For Once, I’ll Believe It Before I See it

17 January 2010, 07.36 | Posted in Uncategorized | No comments »

It’s the night before the big game, in Minneapolis. Usually I am a bundle of nerves, but today not so much. I am staying at the Cowboys hotel and their fans are littering the lobby like…litter. Lacquered, leather-jacketed, frosted tips and French manicured— and even the women look phony baloney.

The intensity of a rabid fan base is scary and can help a team build momentum in a big game. But Cowboys fans on the road? Yeah, not so much. They can barely stand to walk three blocks from the hotel, huddled in the lobby like grinning dopes with epically terrible haircuts and cellphones that play Toby Keith songs.

A few weeks ago, after that Bears debacle, I fetched my cross from the closet and began dragging it around the apartment during one of my more pitiable diatribes, about how my teams always choke in the clutch and how that made me a loser.

GG told me to zip it. She says that I project negative energy and that my fear of the Vikings screwing up is projecting failure upon the team, sometimes causing it to mess up. Not me alone, but the sum total of all of the team’s fans—hundreds of thousands of people just as negative as me. It’s an interesting point.

I have been filled with fear and dread before and during Vikings game for my entire life. Unless I am seeing them live and in the Metrodome, I do not enjoy any part of the games other than an occasional successful outcome.

The book “Fever Pitch” by Nick Hornby could have been written about my own childhood; everything down to the cover image, of a small boy, standing at a sporting event with clenched fists. Wiki the plot. I’m too lazy to synopsize.

I have to give GG credit where it’s due; usually her contribution to sports commentary is repeatedly saying how ugly and cheesy Derek Jeter is. And she’s all mine.

This time just feels different. To begin with I am here with my friend Mikey, who has seen his (and yours too) share of sports failures. His dedication is nearly heroic. I came from NY to Minneapolis. He came from the UK. For the second time in five weeks.

We’ve been drinking and eating steak and I am like, fuck the fear. I am planning on having fun tomorrow, regardless of whether we win or lose. The crazy thing is, I actually believe that we’ll win.

I’m calm and I’m confident. For once. I have never said that aloud before—because I considered it a jinx. But I’m done carrying superstitions around, too. (So GG if you’re reading this, you don’t need to wear the Helga horns at yoga.)

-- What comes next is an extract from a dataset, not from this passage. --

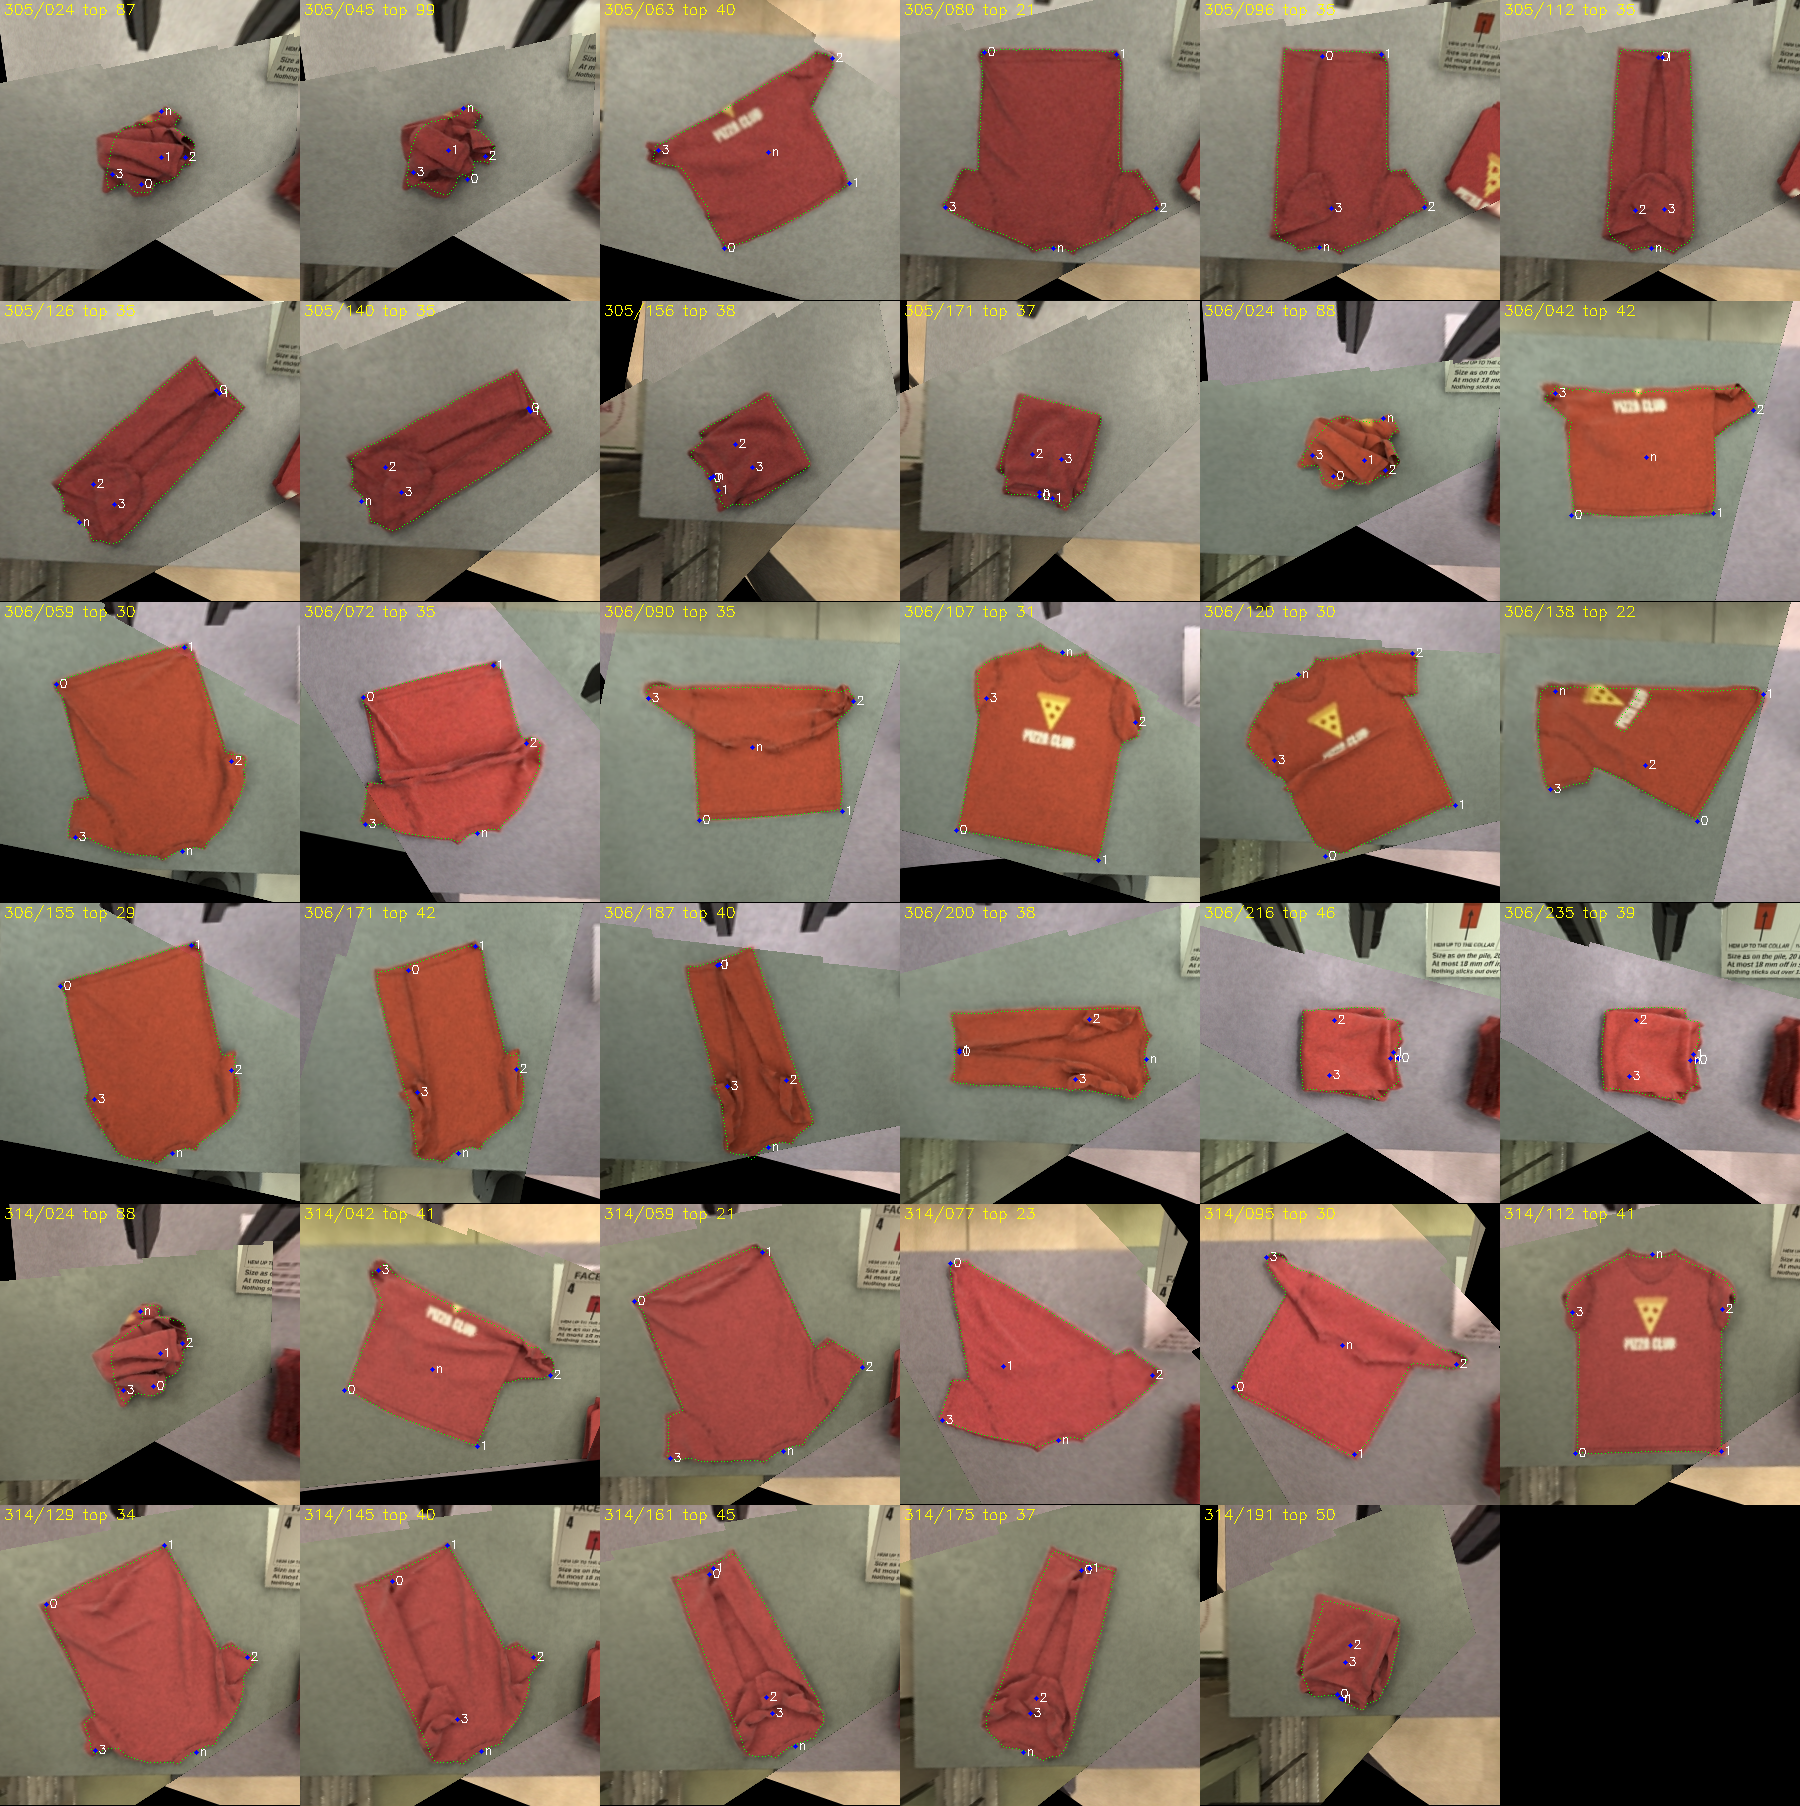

Home and playing in the most chaotic, cacophonous sports venue in the US, a place so loud that it breeds a kind of insanity, the Vikings just have to go out and do their part, play within themselves and play like men and make the Cowboys feel every bit of contact. That is what I have always implored them to do. My new rallying cry? Just win, baby. Do that and I promise not to fear the worst.

One win and everything changes, right in front of my eyes. I believe it will.

Believe it or not.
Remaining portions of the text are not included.